Пятьдесят лет вёл царь войну со своим соседом. Сосед умер и оставил в наследство сыновьям и внукам ненависть и кровную вражду. Прошло пятьдесят лет, а царь, обессиленный борьбой и страданиями, был одинок, как состарившийся лев. Он никогда не смеялся, не радовался невинной детской песне, нежной улыбке молодой жены, шуткам и рассказам поседевших в боях и невзгодах воинов. Он чувствовал, что силы его покидают, понимал, что близится конец и некому будет завещать свою ненависть. Грустным вставал он со своего царского ложа, золочёного, но неблагословенного, грустный, с тяжёлым сердцем отправлялся на войну, — и царица, оставшись одна, оплакивала вдовьими слезами своё одиночество. Её золотистые волосы спадали на белые округлые груди, а из больших голубых глаз чистыми жемчужинами струились по лицу, белее лилии, потоки слёз. Синева легла вокруг глаз, а от просвечивающих сквозь кожу прожилок лицо казалось из живого мрамора.
Однажды, поднявшись с постели, она преклонила колени на каменные ступени часовни, где над дымящей лампадой мерцала одетая в серебро икона матери всех скорбящих. Внемля молитвам царицы, смилостивилась матерь божия, увлажнились веки холодной иконы, и слеза покатилась из чёрного ока богородицы. Выпрямилась царица, прикоснулась пересохшими губами к холодной слезинке и впитала её до самой глубины души. С того мгновения она зачала.
Прошёл месяц, прошёл другой, прошло девять, и родила царица сына — белого, как молочная пена, со светлыми, как луч луны, волосами. Улыбнулся царь, даже солнце улыбнулось в своём огненном царстве и застыло на месте — трое суток не было ночи, а только свет и веселье. Из бочек рекой лилось вино, а от радостных кликов раскалывался небосвод.
Дала ему мать имя: Фэт-Фрумос — дитя слезинки.

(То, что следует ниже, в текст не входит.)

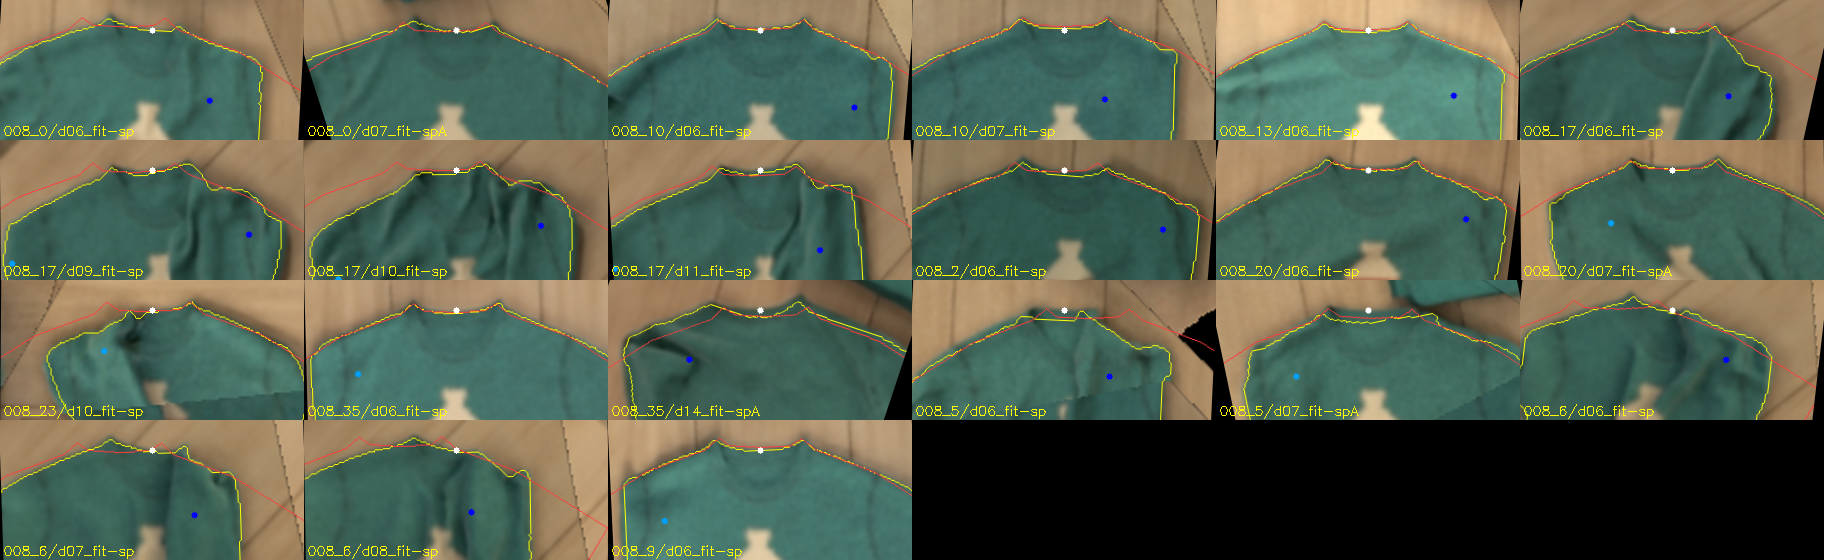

Рос он не по дням, а по часам и вскоре сравнялся с высокими и статными лесными елями.
Став постарше, приказал он выковать железную палицу, а когда её выковали, бросил так высоко, что она рассекла небосвод; затем поймал её на мизинец, и палица разбилась о его мизинец пополам. Тогда он велел выковать палицу потяжелее и забросил её почти до облачного замка луны. Она упала и не разбилась о палец молодца.